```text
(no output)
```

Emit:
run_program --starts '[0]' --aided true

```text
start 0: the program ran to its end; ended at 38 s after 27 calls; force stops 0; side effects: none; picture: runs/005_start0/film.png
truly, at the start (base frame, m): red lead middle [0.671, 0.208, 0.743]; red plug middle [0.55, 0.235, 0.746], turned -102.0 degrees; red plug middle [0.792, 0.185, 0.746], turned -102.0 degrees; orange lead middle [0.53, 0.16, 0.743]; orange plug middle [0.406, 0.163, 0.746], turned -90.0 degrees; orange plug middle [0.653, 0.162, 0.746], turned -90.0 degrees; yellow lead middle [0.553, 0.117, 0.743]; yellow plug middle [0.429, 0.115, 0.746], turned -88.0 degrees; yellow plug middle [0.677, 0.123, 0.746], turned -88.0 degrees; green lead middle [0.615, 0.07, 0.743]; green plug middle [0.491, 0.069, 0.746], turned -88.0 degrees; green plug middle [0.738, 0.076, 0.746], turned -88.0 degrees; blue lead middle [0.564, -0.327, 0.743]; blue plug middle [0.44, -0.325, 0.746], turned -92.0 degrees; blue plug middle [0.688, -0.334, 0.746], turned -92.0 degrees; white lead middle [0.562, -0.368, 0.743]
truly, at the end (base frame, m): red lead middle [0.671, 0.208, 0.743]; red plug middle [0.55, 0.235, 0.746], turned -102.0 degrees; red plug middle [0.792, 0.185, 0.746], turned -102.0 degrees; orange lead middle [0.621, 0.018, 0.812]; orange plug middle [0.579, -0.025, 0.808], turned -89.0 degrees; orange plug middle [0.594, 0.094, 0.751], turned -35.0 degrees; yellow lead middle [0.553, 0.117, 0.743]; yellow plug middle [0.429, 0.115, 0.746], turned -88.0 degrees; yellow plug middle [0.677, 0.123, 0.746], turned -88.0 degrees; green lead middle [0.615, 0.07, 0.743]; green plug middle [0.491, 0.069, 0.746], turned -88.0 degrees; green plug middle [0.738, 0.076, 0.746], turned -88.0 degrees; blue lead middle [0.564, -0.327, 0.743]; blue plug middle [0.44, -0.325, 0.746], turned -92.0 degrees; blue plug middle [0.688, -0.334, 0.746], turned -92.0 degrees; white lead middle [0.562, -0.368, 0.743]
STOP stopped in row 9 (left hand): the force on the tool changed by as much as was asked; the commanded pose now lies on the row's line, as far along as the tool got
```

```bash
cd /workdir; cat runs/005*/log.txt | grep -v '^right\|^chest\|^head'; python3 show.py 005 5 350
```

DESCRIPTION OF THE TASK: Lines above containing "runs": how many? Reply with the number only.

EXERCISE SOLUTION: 2